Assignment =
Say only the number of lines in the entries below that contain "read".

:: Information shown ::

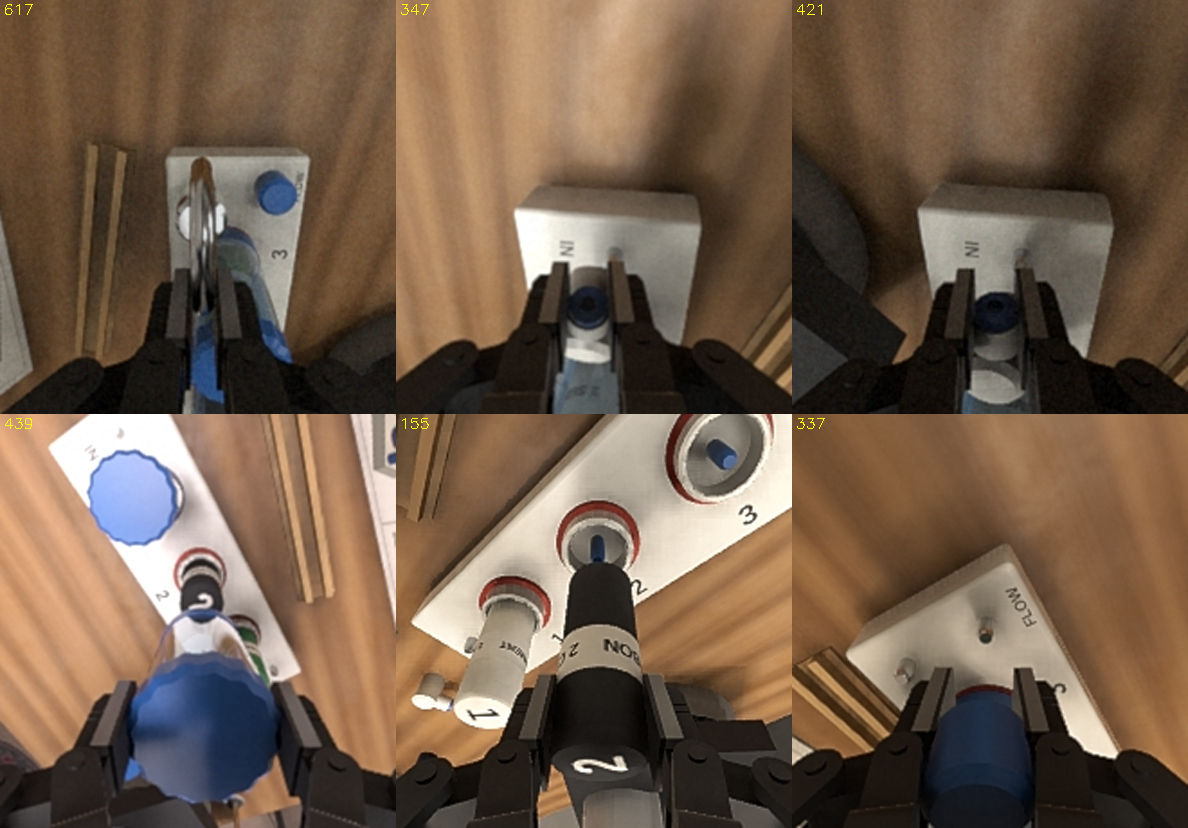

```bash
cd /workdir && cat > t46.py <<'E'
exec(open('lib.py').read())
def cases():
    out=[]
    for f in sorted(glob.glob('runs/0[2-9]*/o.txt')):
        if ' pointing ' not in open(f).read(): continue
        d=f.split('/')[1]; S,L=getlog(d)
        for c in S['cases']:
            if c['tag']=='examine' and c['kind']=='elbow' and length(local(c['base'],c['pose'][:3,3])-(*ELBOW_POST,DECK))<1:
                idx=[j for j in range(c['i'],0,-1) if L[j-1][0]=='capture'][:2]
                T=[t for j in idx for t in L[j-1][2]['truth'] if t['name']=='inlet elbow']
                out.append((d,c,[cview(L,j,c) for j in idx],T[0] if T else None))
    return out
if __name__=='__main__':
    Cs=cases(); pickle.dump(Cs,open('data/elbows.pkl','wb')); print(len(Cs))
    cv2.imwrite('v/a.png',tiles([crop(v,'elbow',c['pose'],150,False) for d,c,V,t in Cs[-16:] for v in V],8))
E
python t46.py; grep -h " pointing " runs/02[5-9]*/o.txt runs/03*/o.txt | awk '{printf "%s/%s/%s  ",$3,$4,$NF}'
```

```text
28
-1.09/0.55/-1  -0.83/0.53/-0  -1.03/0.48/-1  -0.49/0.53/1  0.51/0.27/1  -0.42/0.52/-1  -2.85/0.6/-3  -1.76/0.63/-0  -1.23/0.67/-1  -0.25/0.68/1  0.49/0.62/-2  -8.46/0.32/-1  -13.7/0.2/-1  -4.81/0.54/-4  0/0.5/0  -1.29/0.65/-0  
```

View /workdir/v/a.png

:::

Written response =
2